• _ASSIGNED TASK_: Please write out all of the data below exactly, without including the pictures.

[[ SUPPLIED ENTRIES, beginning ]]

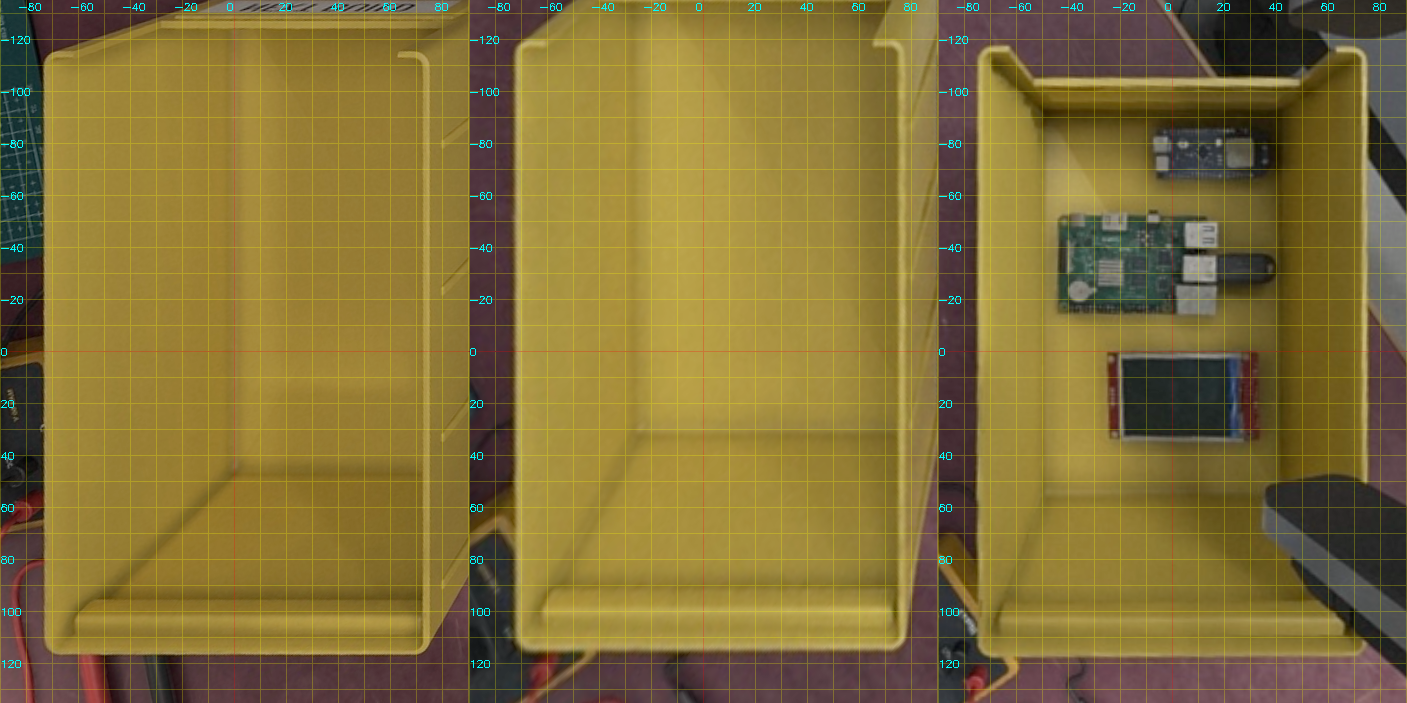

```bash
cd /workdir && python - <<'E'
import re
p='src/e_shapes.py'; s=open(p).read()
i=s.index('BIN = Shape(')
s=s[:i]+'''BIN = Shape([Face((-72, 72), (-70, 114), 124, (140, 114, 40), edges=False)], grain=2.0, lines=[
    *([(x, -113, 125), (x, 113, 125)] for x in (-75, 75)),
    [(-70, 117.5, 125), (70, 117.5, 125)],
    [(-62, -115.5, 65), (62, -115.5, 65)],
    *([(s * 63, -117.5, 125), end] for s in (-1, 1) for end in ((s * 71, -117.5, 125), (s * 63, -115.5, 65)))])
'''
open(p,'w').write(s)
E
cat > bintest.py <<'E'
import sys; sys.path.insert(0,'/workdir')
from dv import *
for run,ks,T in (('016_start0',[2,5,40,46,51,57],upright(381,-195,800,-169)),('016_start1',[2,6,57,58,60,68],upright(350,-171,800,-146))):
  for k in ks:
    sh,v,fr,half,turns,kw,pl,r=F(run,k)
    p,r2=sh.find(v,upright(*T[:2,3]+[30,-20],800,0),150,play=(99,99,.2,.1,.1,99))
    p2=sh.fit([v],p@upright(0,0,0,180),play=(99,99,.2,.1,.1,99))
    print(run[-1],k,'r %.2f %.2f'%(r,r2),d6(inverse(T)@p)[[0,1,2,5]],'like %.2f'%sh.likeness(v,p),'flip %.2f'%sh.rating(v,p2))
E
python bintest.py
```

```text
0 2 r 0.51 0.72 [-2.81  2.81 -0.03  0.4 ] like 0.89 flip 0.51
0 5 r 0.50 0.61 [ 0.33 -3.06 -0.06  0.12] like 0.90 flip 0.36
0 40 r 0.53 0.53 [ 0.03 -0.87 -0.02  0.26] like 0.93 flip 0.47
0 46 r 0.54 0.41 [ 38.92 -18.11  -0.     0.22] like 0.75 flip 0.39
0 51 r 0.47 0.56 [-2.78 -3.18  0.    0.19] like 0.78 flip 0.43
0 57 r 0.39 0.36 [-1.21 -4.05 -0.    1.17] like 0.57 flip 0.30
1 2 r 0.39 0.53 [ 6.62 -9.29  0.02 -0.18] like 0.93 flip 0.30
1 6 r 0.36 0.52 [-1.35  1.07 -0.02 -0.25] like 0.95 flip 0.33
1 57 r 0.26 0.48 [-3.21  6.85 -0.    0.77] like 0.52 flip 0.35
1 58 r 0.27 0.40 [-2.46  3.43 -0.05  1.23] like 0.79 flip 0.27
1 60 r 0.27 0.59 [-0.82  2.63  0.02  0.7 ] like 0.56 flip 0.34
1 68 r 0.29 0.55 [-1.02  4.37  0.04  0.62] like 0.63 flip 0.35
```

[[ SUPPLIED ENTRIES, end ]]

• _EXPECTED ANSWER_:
```bash
cd /workdir && python - <<'E'
import re
p='src/e_shapes.py'; s=open(p).read()
i=s.index('BIN = Shape(')
s=s[:i]+'''BIN = Shape([Face((-72, 72), (-70, 114), 124, (140, 114, 40), edges=False)], grain=2.0, lines=[
    *([(x, -113, 125), (x, 113, 125)] for x in (-75, 75)),
    [(-70, 117.5, 125), (70, 117.5, 125)],
    [(-62, -115.5, 65), (62, -115.5, 65)],
    *([(s * 63, -117.5, 125), end] for s in (-1, 1) for end in ((s * 71, -117.5, 125), (s * 63, -115.5, 65)))])
'''
open(p,'w').write(s)
E
cat > bintest.py <<'E'
import sys; sys.path.insert(0,'/workdir')
from dv import *
for run,ks,T in (('016_start0',[2,5,40,46,51,57],upright(381,-195,800,-169)),('016_start1',[2,6,57,58,60,68],upright(350,-171,800,-146))):
  for k in ks:
    sh,v,fr,half,turns,kw,pl,r=F(run,k)
    p,r2=sh.find(v,upright(*T[:2,3]+[30,-20],800,0),150,play=(99,99,.2,.1,.1,99))
    p2=sh.fit([v],p@upright(0,0,0,180),play=(99,99,.2,.1,.1,99))
    print(run[-1],k,'r %.2f %.2f'%(r,r2),d6(inverse(T)@p)[[0,1,2,5]],'like %.2f'%sh.likeness(v,p),'flip %.2f'%sh.rating(v,p2))
E
python bintest.py
```

```text
0 2 r 0.51 0.72 [-2.81  2.81 -0.03  0.4 ] like 0.89 flip 0.51
0 5 r 0.50 0.61 [ 0.33 -3.06 -0.06  0.12] like 0.90 flip 0.36
0 40 r 0.53 0.53 [ 0.03 -0.87 -0.02  0.26] like 0.93 flip 0.47
0 46 r 0.54 0.41 [ 38.92 -18.11  -0.     0.22] like 0.75 flip 0.39
0 51 r 0.47 0.56 [-2.78 -3.18  0.    0.19] like 0.78 flip 0.43
0 57 r 0.39 0.36 [-1.21 -4.05 -0.    1.17] like 0.57 flip 0.30
1 2 r 0.39 0.53 [ 6.62 -9.29  0.02 -0.18] like 0.93 flip 0.30
1 6 r 0.36 0.52 [-1.35  1.07 -0.02 -0.25] like 0.95 flip 0.33
1 57 r 0.26 0.48 [-3.21  6.85 -0.    0.77] like 0.52 flip 0.35
1 58 r 0.27 0.40 [-2.46  3.43 -0.05  1.23] like 0.79 flip 0.27
1 60 r 0.27 0.59 [-0.82  2.63  0.02  0.7 ] like 0.56 flip 0.34
1 68 r 0.29 0.55 [-1.02  4.37  0.04  0.62] like 0.63 flip 0.35
```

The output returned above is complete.